祈り火と過ぎる夏<1>
祈り火と過ぎる夏<2>
祈り火と過ぎる夏<3>
海の近くまでとぼとぼと歩く、私と父はその距離を互いにはかるように少し近づき、そしてまた少し離れる。
あの日……そう、父が家を出た日から、私は一度も彼に会うことがなかった。
両親の間に何があり、どんな話し合いを経て、それぞれに生きたのかは分からない。
あえてそれを問いただすこともなかった。
「今年は……祭はないんだろうね……」
「私はずいぶん久しぶりなんだ、この村にくるのは」「そう……」
いつか父の背中に似たことを問いかけたことがあるのを思い出す。
あのころの父とは別人のようだ、痩せて衰え、すでに老いが漂いつつある。
だけど20年の月日が経っても変わらないこともある。歩き方や、引っ切りなしにタバコを吸うくせ、そんな記憶になかった細部に若き日の父が見えかくれする。
「あの人は……母さんには会ったのか?」
私は黙って首を振る。
小さなころに遊んだブランコ、児童公園。
誰にも使われていないままのようで、背の低い雑草たちが風にさらされ、声をあげていた。

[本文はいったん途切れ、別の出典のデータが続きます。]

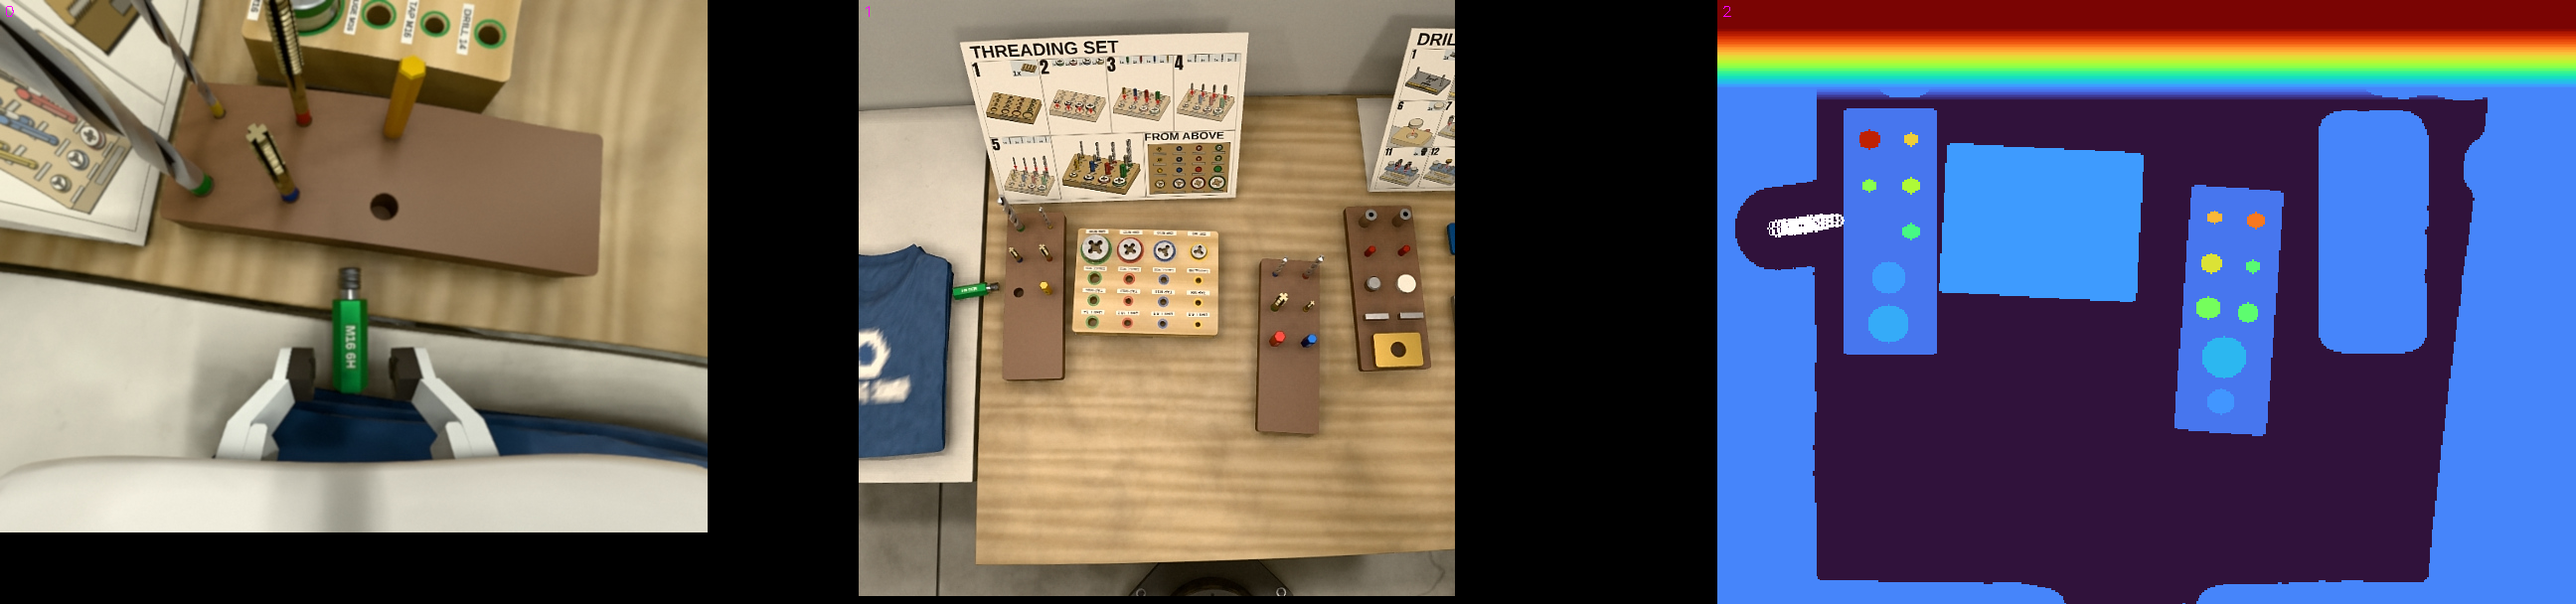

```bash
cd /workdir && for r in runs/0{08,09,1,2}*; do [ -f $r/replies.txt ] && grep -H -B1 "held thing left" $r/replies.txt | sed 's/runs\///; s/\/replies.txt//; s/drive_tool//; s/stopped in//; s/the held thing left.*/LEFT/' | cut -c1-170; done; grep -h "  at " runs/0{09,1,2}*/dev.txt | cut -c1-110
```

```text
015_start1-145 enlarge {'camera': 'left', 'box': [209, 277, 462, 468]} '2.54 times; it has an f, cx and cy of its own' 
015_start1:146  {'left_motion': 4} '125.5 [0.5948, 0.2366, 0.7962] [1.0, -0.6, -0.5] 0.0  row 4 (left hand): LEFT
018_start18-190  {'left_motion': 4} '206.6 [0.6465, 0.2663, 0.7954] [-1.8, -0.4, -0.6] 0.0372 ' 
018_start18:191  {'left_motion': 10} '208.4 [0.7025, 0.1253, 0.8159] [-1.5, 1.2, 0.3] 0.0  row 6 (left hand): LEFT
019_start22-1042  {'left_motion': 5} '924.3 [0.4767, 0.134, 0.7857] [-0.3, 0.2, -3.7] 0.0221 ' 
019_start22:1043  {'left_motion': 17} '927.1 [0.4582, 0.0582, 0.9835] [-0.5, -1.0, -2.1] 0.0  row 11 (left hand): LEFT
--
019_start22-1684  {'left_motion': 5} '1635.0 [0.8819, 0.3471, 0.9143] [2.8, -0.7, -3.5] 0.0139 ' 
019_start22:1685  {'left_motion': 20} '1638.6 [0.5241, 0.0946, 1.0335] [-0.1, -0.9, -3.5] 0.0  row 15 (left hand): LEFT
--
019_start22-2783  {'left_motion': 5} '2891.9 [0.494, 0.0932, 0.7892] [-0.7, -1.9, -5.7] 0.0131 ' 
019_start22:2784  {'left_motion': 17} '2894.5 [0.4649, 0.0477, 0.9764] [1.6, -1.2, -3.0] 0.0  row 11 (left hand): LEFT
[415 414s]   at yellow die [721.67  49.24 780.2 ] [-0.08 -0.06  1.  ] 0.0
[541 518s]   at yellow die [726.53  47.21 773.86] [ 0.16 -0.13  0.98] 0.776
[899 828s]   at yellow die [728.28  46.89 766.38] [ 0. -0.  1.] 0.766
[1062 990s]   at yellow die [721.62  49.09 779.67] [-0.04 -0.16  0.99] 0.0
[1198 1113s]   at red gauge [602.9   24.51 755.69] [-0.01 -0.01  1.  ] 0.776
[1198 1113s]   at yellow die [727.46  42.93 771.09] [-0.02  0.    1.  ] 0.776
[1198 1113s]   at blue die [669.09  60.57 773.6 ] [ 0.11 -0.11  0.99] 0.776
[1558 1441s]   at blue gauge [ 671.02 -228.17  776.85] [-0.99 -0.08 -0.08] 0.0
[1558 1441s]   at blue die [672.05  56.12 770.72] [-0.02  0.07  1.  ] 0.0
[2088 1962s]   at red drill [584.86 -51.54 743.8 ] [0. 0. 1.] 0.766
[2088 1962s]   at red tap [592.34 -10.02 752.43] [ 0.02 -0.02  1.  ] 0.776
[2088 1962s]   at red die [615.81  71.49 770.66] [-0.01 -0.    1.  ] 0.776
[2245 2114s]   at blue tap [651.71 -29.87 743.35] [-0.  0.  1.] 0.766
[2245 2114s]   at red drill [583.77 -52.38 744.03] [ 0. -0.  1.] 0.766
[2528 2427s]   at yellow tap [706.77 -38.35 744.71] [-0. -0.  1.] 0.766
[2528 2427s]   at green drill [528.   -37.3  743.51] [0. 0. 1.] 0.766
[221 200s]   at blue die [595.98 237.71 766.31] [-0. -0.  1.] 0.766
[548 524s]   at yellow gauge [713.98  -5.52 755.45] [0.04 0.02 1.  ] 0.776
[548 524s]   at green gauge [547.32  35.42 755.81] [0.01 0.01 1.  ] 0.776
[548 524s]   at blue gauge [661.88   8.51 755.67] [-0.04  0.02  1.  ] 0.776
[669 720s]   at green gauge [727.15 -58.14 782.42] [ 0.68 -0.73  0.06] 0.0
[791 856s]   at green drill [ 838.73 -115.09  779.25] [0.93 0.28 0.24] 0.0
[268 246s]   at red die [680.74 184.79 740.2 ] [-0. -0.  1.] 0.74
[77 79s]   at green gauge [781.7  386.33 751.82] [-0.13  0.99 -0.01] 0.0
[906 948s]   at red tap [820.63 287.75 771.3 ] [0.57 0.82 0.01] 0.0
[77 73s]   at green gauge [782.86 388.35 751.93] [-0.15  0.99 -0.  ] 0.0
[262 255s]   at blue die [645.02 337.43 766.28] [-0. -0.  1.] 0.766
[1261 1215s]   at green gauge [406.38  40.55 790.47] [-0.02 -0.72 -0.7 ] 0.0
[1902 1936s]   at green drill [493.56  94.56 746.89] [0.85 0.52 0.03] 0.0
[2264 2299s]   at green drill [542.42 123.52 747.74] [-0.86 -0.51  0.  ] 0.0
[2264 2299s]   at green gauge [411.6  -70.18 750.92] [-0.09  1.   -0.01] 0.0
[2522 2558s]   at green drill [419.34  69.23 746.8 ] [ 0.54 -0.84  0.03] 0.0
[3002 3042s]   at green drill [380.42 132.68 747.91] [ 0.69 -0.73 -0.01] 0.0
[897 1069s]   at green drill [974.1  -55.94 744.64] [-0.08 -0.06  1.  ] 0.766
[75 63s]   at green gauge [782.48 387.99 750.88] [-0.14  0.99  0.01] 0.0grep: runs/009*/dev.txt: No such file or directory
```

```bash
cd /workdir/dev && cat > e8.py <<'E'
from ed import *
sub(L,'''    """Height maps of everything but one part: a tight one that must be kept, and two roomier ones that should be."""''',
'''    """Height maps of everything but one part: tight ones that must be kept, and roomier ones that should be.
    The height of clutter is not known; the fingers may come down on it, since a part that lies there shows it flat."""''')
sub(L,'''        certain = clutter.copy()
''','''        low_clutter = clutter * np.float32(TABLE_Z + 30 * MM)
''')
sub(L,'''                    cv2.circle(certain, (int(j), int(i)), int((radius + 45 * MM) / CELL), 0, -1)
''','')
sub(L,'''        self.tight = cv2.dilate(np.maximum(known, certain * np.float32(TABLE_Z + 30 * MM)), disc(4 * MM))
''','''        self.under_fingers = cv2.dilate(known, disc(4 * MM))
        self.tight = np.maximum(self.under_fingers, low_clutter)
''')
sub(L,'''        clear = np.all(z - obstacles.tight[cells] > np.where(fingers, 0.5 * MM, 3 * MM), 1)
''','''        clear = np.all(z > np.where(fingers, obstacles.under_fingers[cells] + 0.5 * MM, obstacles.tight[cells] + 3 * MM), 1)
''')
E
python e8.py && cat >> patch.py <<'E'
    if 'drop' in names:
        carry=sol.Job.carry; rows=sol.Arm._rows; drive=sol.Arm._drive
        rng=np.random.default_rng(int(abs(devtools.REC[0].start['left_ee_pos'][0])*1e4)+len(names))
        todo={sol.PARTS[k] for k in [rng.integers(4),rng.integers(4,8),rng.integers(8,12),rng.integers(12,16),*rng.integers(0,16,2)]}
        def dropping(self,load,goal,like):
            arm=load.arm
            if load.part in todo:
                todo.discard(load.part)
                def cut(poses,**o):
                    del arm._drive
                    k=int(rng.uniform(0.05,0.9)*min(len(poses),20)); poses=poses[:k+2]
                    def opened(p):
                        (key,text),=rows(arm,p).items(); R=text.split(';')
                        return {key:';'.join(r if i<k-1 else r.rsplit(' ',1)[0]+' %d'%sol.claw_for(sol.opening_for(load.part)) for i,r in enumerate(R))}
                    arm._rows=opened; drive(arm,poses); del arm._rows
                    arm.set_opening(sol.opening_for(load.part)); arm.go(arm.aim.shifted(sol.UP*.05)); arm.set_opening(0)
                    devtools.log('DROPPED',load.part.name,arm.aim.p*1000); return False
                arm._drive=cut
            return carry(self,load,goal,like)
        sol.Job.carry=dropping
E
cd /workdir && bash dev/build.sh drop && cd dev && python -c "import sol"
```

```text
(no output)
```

「死んだんだよ、お母さんは。私が20歳のときだった」
知らなかったの。その思いを飲み込む。
暮れ始めた公園のなか、父の点けたタバコの赤がぽつんと灯る。
ほたるにも似たその微かな光。海に消えてゆく、あの祈りの火の群れ。
誰かが大雨を避けるような願いを託していれば、こんなことにはならなかったのかな。
ふとそんな気にもなる。
関係ない、そうも思う。
私たちはいつも無力で祈り願うことしか知らない。だからこそ、あの炎たちがより強く見えたのだ。
photograph and story by Billy.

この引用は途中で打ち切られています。